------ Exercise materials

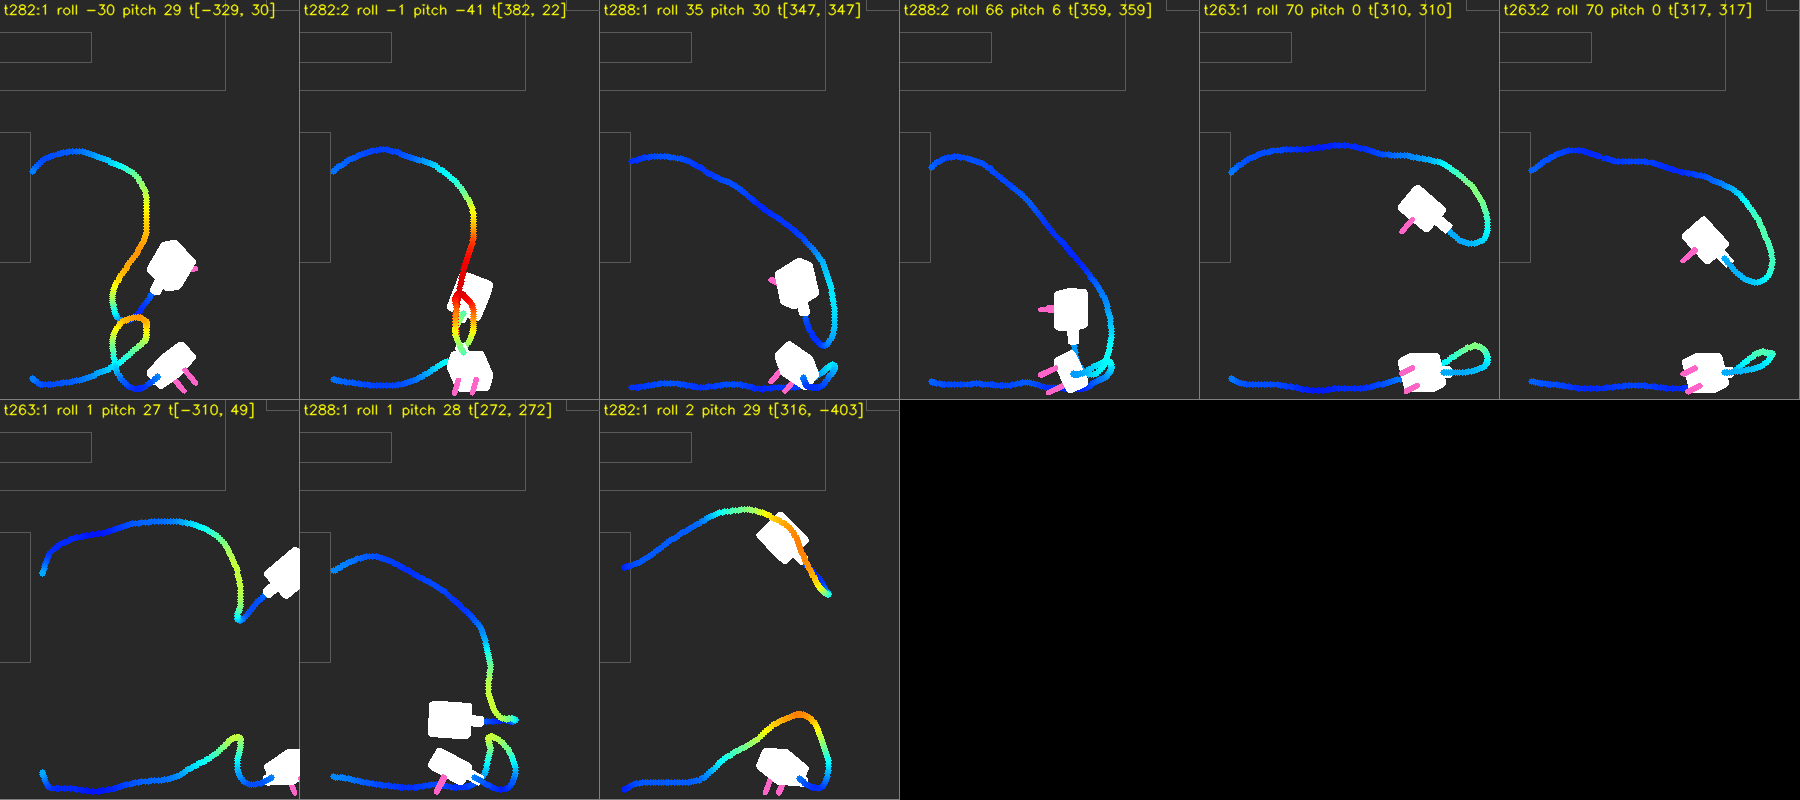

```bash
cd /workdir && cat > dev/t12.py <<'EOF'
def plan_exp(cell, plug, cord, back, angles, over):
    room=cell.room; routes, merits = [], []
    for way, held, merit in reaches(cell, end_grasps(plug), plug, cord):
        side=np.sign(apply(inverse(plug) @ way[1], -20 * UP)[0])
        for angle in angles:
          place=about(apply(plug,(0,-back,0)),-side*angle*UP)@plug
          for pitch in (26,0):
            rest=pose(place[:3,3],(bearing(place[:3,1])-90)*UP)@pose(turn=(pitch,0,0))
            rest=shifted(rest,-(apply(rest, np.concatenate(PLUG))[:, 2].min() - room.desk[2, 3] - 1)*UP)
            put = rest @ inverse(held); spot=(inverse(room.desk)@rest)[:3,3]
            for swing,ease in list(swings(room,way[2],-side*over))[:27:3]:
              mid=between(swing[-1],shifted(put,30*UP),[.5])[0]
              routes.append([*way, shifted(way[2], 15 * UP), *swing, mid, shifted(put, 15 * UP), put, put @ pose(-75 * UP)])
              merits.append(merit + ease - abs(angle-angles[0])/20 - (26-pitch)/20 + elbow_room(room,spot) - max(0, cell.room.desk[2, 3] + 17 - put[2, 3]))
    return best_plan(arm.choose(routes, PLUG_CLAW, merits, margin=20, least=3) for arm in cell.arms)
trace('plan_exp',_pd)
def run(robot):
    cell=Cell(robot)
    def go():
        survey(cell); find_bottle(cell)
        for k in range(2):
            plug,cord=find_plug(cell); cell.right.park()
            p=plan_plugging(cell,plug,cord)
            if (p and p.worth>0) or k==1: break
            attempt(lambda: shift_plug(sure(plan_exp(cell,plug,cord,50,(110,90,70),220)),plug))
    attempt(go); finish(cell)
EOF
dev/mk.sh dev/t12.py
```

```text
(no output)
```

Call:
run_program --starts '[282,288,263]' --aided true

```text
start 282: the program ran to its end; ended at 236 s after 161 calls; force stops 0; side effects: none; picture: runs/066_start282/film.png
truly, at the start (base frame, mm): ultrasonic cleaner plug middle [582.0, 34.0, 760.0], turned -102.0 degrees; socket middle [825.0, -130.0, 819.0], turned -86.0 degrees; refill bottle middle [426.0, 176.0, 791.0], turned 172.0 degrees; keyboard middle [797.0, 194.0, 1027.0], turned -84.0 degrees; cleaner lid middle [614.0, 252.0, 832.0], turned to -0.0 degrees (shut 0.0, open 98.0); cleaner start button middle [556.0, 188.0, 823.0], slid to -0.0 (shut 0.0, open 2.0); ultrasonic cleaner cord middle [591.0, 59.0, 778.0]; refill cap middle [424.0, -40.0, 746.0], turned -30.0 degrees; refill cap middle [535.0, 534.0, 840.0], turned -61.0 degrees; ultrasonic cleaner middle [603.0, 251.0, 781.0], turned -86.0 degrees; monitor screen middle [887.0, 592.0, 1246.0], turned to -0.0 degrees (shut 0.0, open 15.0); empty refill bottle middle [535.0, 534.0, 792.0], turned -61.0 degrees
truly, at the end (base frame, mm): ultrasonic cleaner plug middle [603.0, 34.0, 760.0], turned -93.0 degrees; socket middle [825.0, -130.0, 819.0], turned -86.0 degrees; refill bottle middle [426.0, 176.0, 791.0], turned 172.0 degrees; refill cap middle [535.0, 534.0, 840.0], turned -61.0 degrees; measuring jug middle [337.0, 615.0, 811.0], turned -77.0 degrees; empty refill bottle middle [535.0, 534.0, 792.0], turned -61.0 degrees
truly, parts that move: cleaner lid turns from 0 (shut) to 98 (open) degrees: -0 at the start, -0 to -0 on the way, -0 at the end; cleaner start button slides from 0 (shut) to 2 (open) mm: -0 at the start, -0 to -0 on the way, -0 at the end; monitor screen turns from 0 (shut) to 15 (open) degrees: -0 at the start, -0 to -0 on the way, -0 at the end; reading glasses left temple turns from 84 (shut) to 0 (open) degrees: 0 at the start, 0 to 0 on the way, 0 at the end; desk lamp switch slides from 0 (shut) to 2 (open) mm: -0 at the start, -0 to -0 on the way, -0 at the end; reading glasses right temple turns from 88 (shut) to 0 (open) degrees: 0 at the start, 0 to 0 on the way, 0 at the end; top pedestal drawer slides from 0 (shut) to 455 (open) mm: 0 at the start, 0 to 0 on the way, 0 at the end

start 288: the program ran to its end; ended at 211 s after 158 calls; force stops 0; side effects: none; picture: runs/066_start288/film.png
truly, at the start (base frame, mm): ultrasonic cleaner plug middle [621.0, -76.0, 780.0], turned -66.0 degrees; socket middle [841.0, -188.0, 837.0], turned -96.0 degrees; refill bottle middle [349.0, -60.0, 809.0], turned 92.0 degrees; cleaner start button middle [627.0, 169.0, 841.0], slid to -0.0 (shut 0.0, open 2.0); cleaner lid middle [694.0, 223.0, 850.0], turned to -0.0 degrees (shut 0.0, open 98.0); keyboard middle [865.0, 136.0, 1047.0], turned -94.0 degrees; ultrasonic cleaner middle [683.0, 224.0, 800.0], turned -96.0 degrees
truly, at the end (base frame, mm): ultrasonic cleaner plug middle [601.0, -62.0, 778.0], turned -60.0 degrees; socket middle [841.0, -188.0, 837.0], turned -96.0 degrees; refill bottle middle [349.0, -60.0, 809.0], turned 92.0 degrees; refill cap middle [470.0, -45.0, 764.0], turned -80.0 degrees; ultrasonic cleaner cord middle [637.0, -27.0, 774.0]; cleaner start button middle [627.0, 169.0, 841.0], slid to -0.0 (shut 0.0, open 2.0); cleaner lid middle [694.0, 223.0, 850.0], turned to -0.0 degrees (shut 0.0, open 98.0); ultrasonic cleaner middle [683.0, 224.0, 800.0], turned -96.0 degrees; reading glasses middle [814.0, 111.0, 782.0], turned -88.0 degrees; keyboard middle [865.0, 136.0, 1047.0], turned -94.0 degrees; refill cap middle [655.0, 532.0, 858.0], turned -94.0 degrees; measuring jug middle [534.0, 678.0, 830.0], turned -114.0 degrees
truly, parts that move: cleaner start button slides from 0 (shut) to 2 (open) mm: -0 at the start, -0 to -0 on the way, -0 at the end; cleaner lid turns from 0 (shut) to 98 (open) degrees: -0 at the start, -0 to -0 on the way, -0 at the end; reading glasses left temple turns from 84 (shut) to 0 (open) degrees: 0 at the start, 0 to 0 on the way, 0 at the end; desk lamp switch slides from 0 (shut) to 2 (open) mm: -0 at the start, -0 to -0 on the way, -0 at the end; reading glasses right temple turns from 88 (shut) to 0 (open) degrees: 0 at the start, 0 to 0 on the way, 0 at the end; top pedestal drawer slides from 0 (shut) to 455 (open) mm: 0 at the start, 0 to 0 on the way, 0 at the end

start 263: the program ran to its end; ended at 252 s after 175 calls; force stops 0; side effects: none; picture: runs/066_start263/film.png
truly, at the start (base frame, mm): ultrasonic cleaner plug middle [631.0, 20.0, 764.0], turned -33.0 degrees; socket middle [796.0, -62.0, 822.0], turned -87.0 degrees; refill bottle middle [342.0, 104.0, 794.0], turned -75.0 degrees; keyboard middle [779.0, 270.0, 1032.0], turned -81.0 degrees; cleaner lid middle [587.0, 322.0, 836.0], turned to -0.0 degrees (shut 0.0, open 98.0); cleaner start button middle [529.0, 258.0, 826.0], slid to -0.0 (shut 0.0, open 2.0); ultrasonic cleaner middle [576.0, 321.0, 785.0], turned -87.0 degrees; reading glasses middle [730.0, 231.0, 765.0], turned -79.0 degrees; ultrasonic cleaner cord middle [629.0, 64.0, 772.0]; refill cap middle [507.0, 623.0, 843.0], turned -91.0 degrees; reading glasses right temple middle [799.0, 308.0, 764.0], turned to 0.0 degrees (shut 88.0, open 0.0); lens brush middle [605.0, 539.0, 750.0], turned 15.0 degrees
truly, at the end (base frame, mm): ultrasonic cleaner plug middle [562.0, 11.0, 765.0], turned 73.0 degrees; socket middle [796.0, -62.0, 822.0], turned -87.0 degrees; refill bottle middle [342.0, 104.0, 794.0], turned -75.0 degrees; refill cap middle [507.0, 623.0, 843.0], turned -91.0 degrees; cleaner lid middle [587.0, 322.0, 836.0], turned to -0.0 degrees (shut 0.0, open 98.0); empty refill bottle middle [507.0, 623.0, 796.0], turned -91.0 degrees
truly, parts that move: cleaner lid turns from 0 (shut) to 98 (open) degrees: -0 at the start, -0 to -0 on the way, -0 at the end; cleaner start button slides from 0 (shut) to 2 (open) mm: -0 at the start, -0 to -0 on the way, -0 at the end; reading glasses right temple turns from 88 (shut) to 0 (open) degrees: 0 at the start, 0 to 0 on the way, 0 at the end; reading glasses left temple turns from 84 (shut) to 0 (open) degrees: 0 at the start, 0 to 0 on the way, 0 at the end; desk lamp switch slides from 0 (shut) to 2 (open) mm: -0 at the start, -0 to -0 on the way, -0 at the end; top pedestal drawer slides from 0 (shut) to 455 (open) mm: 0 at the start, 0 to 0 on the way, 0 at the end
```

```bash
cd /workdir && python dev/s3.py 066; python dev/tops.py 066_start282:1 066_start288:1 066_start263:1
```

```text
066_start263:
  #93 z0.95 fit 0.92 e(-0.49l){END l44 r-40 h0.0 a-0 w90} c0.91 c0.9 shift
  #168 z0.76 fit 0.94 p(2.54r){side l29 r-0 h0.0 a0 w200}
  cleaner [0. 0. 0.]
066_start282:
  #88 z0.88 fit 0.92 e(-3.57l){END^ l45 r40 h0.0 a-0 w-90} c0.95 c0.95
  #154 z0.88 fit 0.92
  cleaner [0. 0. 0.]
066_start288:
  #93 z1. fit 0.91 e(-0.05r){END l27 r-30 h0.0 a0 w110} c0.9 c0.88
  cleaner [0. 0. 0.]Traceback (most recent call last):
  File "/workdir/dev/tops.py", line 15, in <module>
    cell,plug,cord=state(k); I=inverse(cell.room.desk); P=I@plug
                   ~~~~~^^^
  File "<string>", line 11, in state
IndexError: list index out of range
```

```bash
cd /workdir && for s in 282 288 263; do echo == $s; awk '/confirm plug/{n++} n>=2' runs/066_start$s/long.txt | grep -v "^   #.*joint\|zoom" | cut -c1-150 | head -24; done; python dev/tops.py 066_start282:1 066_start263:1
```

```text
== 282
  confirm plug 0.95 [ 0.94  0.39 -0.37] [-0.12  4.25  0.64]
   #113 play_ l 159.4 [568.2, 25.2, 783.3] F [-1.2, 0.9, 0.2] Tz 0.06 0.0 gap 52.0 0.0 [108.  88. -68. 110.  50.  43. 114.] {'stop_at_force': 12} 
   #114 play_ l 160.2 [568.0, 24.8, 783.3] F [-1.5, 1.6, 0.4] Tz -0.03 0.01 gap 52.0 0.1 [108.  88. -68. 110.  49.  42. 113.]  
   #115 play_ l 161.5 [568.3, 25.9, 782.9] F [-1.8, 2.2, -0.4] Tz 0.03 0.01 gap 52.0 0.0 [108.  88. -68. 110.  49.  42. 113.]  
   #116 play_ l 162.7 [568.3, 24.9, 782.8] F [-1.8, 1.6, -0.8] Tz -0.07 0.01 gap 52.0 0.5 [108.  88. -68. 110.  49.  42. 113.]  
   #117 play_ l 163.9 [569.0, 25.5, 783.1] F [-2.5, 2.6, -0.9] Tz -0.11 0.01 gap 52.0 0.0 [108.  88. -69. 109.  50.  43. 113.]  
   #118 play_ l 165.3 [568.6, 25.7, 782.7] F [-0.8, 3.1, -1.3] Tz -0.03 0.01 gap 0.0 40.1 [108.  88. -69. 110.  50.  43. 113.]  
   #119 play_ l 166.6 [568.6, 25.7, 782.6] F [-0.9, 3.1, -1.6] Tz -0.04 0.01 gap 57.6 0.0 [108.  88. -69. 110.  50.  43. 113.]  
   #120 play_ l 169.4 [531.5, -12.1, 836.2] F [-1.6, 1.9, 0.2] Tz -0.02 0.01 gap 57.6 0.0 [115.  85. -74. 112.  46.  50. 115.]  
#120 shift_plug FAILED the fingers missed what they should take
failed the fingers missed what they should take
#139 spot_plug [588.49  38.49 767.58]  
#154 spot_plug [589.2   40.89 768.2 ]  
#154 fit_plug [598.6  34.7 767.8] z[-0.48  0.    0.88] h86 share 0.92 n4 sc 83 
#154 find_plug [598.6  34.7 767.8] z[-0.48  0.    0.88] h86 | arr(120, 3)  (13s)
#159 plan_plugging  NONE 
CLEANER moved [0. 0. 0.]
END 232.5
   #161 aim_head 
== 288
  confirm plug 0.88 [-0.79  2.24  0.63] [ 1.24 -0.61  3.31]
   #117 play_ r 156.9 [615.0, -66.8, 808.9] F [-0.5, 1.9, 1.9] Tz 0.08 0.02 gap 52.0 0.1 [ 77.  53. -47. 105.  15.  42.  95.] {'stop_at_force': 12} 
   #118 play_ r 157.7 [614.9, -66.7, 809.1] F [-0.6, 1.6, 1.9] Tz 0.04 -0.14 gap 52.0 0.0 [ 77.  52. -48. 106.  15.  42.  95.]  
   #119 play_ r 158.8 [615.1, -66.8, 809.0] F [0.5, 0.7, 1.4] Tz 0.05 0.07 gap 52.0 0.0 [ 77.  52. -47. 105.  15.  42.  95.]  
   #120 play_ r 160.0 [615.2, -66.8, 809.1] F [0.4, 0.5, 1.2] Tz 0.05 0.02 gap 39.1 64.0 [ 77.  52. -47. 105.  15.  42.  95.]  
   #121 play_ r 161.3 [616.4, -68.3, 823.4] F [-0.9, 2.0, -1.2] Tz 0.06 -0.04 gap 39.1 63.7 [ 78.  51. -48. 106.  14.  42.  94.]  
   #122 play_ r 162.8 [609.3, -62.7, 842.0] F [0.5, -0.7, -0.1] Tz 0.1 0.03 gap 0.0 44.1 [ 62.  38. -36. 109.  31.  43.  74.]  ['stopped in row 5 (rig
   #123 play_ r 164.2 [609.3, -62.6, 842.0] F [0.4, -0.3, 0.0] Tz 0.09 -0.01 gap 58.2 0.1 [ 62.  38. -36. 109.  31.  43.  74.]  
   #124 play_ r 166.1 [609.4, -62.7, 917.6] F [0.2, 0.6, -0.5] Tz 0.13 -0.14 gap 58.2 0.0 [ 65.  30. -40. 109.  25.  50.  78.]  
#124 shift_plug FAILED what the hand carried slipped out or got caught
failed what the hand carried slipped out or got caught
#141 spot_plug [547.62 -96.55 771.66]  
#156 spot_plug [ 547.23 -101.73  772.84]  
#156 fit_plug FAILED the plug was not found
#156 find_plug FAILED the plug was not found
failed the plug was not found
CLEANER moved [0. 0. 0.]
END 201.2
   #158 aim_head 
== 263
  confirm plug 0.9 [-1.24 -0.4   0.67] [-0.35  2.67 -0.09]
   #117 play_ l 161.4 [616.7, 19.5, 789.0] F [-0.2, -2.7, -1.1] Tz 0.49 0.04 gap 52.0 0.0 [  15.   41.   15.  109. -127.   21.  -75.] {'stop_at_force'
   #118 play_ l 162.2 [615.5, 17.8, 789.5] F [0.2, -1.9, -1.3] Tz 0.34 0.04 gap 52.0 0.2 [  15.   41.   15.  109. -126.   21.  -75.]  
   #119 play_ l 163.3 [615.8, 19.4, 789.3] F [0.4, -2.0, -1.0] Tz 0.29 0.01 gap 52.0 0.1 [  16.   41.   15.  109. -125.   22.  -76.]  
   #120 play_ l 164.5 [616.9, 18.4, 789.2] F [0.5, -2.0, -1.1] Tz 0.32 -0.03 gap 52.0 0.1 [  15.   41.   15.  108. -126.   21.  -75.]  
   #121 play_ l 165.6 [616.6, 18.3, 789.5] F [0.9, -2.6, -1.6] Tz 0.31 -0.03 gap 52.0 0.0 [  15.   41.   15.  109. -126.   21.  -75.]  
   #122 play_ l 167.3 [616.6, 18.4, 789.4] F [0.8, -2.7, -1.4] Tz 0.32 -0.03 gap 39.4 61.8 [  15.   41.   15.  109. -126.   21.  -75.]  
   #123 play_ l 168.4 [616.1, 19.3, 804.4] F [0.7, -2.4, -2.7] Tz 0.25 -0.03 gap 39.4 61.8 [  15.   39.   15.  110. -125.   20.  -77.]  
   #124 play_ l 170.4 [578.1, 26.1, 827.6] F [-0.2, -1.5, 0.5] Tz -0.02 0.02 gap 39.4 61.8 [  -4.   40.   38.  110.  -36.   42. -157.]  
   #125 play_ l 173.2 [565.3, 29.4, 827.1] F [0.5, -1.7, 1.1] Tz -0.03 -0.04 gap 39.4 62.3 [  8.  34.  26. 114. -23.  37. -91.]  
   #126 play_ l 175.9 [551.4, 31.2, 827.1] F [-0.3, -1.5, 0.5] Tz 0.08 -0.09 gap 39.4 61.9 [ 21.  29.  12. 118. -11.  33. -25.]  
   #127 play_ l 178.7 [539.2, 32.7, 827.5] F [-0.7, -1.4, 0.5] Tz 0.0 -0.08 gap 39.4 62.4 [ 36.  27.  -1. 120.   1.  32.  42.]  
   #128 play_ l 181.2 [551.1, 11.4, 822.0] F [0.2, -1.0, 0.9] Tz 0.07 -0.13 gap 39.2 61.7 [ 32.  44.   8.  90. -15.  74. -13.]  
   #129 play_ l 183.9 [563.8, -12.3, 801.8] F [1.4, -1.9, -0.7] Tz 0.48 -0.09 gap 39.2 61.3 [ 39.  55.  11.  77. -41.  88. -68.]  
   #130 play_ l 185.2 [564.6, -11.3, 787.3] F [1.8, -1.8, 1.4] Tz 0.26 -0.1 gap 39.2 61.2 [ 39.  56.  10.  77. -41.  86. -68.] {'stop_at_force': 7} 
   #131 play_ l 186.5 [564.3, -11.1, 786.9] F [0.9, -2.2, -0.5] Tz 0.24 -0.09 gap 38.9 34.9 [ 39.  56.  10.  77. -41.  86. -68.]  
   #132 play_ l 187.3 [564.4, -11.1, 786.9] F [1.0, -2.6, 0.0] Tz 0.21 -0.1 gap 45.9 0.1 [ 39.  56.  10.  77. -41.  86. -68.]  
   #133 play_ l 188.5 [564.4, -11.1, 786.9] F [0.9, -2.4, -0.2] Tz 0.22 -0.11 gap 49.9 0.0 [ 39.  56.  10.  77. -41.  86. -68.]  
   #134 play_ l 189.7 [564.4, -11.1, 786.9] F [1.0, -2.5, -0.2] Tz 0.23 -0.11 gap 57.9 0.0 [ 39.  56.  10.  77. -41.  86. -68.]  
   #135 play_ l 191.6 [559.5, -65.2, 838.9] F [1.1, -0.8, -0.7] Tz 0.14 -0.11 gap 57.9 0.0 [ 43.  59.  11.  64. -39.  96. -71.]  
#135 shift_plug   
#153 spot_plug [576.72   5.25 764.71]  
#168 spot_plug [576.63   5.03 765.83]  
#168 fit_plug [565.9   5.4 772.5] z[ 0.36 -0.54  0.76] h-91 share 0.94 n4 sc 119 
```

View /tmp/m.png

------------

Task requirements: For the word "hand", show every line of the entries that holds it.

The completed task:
#124 shift_plug FAILED what the hand carried slipped out or got caught
failed what the hand carried slipped out or got caught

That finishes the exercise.